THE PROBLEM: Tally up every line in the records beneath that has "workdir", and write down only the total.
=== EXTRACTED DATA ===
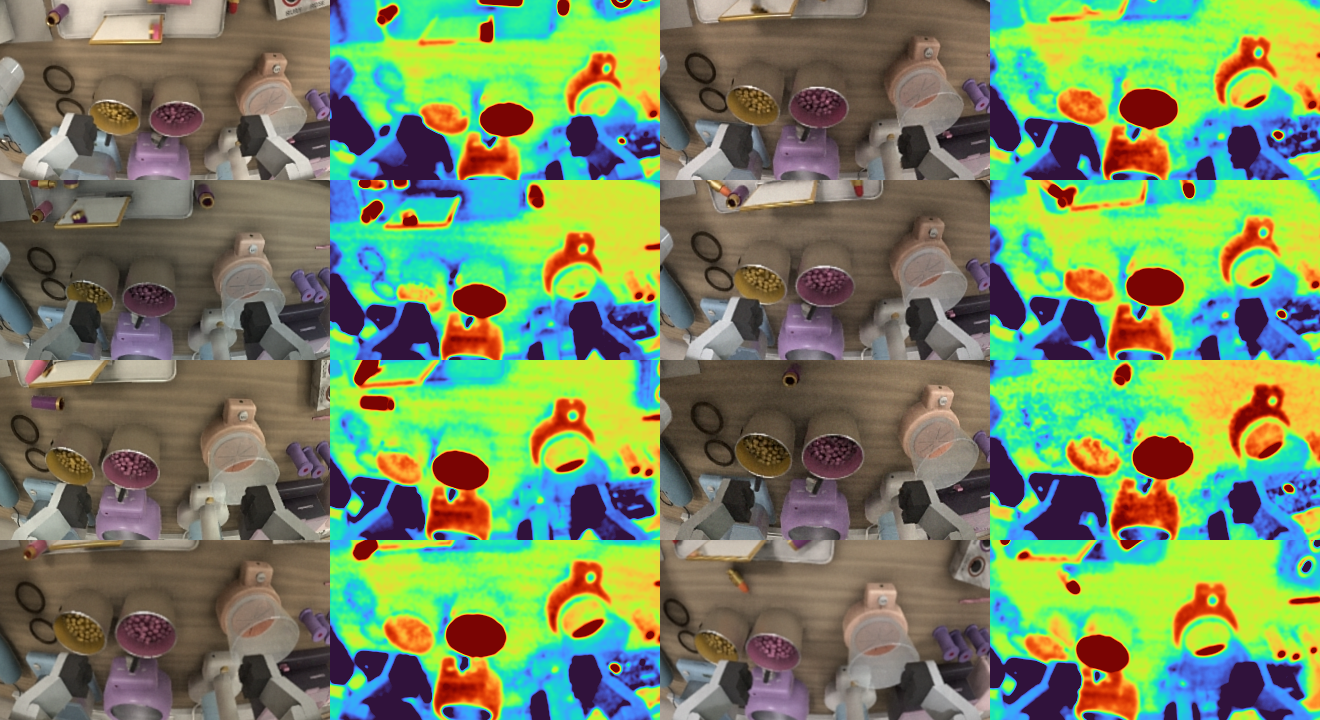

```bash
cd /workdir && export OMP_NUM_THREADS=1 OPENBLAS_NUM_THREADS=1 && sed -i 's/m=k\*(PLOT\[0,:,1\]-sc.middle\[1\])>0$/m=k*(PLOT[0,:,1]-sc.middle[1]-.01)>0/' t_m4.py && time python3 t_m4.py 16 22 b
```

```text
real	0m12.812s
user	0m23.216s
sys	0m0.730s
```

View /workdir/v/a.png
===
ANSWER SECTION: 2